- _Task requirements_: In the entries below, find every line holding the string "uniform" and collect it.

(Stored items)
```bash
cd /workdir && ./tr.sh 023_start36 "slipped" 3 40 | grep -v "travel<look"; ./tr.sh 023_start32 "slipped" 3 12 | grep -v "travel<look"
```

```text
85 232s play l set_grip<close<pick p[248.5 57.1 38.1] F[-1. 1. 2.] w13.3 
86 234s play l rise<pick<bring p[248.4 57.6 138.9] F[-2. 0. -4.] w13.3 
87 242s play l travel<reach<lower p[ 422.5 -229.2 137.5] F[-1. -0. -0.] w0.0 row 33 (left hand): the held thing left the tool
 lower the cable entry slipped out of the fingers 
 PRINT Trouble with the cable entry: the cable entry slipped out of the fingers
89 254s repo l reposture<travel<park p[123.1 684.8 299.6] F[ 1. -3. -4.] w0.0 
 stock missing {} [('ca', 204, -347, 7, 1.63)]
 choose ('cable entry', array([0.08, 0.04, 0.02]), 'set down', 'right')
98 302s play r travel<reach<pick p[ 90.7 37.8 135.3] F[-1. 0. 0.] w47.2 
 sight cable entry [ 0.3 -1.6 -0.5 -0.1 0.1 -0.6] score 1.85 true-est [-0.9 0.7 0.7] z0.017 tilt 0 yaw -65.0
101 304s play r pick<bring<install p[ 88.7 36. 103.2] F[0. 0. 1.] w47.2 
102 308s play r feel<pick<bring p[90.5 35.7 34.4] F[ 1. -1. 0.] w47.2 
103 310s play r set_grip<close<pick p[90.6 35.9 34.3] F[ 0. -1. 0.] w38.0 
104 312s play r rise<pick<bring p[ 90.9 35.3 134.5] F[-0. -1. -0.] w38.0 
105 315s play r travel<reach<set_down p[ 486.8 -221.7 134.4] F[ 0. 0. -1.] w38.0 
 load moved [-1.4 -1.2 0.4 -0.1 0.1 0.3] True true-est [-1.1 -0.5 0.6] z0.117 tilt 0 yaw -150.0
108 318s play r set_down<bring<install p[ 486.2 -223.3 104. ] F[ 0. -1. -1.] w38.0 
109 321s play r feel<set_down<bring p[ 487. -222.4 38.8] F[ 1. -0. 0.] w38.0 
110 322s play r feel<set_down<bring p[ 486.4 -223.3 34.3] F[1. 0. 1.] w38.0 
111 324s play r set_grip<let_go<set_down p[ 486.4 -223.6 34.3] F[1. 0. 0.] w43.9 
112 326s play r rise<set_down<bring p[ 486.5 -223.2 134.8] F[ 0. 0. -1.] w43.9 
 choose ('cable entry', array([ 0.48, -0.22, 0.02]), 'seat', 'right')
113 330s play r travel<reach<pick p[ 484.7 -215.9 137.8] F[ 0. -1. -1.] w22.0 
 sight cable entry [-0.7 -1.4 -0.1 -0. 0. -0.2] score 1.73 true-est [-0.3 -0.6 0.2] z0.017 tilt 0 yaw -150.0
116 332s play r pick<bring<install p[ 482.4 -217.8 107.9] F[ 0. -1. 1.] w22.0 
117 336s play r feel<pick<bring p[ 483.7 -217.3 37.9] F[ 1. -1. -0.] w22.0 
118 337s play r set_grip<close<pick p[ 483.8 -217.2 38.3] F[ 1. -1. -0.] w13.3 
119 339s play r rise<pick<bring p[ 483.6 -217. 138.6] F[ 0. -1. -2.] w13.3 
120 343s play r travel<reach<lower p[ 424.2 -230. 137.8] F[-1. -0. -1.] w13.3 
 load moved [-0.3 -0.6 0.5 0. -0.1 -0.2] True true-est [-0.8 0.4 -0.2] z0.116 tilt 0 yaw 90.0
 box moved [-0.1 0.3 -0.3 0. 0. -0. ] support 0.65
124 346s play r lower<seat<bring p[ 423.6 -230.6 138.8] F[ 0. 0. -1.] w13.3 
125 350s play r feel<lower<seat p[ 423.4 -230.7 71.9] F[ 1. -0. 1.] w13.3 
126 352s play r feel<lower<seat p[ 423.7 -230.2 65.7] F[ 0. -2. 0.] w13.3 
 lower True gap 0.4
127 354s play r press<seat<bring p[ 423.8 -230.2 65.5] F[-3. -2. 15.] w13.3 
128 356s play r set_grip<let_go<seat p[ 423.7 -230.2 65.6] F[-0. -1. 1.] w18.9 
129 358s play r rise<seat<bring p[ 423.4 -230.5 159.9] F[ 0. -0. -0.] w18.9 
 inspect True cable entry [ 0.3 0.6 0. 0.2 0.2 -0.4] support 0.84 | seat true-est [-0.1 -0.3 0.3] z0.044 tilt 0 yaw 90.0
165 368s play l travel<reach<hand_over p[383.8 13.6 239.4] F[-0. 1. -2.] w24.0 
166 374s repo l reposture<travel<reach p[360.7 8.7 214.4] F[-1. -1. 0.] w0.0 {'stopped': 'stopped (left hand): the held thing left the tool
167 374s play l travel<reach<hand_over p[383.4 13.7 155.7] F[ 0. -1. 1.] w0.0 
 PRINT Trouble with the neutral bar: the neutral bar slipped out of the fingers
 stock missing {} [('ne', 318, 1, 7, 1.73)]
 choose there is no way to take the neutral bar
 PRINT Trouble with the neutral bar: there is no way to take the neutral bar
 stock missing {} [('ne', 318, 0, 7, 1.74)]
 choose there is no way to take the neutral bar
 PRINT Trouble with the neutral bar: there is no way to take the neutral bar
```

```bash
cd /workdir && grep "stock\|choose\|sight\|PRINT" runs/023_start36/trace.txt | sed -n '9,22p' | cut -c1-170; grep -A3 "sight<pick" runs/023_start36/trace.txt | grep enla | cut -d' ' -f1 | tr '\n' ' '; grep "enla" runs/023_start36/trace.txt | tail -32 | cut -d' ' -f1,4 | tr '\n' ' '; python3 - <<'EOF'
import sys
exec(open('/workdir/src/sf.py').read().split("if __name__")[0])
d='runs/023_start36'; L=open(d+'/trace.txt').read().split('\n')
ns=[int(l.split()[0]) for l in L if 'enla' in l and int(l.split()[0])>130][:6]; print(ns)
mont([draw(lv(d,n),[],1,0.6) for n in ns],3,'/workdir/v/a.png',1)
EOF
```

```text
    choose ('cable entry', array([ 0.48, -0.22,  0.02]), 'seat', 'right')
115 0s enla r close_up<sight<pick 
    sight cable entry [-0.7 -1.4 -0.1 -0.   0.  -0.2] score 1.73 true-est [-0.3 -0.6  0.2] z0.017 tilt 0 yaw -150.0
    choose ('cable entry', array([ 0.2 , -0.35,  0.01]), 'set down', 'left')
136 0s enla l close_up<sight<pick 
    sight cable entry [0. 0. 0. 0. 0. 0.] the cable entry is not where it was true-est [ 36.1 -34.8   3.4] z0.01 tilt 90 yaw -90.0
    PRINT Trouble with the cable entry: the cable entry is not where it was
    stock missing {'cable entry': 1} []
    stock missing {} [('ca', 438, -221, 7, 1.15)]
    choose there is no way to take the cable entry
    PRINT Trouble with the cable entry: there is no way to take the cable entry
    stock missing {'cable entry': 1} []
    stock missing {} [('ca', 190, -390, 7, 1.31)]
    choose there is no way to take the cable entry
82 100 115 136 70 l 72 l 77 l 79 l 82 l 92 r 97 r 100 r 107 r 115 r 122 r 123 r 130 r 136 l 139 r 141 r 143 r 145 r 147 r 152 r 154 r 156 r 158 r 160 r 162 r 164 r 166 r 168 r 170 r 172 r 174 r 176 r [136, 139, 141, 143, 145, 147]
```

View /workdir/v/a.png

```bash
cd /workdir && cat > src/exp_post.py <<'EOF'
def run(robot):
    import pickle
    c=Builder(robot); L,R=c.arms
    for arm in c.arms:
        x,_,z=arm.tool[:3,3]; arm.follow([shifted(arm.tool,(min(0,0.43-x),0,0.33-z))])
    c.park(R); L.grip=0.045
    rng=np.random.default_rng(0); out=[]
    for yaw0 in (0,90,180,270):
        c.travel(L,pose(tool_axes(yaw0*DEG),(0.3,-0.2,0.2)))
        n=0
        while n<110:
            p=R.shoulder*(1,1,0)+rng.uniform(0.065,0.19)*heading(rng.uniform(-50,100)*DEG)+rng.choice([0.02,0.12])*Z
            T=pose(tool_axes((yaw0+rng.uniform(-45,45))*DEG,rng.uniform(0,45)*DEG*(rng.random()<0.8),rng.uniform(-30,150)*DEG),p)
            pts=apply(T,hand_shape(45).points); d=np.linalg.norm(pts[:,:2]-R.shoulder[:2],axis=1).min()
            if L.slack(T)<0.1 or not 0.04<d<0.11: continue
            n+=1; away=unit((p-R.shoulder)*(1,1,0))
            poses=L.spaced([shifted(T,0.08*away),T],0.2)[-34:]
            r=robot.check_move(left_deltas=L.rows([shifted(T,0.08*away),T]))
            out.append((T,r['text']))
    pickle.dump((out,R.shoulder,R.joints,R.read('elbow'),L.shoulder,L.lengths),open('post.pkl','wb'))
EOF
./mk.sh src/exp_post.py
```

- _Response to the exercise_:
            p=R.shoulder*(1,1,0)+rng.uniform(0.065,0.19)*heading(rng.uniform(-50,100)*DEG)+rng.choice([0.02,0.12])*Z
            T=pose(tool_axes((yaw0+rng.uniform(-45,45))*DEG,rng.uniform(0,45)*DEG*(rng.random()<0.8),rng.uniform(-30,150)*DEG),p)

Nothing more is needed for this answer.